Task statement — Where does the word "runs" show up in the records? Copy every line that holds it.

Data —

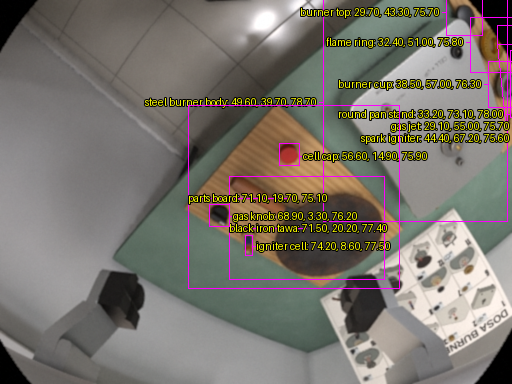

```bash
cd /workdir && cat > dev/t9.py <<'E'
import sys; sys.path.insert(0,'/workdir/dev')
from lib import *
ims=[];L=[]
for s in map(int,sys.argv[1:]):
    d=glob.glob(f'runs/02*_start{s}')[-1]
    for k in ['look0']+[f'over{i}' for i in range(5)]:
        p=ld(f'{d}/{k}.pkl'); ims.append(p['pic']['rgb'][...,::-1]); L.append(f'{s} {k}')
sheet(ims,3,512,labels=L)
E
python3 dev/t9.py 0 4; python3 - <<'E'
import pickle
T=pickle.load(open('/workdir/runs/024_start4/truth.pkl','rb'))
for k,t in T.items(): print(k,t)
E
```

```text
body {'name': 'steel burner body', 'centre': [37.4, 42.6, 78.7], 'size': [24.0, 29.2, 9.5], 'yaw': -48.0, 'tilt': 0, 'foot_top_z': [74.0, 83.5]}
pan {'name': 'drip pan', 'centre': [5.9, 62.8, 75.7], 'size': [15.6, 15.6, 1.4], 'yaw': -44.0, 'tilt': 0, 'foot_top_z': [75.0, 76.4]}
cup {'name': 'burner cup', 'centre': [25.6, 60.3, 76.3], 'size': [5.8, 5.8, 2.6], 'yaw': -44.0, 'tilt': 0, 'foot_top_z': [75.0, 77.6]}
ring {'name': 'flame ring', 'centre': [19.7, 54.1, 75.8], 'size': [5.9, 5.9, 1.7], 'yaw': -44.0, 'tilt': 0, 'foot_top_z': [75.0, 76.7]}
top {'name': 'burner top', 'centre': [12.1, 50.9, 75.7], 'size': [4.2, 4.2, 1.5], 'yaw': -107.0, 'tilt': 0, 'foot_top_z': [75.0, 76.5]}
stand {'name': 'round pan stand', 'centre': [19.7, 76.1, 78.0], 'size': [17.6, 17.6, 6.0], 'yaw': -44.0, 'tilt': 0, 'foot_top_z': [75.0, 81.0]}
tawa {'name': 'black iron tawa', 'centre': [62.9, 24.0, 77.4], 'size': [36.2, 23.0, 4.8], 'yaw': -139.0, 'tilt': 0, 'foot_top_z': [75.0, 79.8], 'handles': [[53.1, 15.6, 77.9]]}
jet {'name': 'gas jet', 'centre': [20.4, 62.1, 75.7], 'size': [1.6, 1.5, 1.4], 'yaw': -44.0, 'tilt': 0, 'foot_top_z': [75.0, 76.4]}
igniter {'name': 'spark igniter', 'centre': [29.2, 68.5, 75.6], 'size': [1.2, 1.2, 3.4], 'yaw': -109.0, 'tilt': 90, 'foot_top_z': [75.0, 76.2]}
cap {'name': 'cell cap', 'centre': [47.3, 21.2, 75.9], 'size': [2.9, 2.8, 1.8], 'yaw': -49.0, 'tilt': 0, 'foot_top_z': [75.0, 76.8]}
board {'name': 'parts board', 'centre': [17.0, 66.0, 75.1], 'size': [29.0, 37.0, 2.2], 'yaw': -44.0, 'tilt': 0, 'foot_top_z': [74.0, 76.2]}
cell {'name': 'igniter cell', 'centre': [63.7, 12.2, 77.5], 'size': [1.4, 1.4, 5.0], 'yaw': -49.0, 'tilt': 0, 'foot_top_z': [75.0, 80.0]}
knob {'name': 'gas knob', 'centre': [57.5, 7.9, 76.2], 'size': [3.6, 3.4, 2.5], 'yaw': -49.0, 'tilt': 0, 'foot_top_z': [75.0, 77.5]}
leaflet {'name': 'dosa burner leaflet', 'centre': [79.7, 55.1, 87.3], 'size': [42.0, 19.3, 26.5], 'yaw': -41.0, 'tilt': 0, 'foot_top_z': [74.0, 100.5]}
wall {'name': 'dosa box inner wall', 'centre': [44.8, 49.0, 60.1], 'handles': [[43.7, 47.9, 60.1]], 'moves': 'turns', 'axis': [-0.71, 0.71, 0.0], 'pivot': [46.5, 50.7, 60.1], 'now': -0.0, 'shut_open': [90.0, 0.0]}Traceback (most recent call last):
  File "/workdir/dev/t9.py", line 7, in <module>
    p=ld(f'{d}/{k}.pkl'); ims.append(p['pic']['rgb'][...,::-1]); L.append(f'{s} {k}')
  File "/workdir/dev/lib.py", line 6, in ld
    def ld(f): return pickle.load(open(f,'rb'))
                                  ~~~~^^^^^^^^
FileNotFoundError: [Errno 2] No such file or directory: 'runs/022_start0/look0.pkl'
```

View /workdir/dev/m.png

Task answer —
    d=glob.glob(f'runs/02*_start{s}')[-1]
T=pickle.load(open('/workdir/runs/024_start4/truth.pkl','rb'))
FileNotFoundError: [Errno 2] No such file or directory: 'runs/022_start0/look0.pkl'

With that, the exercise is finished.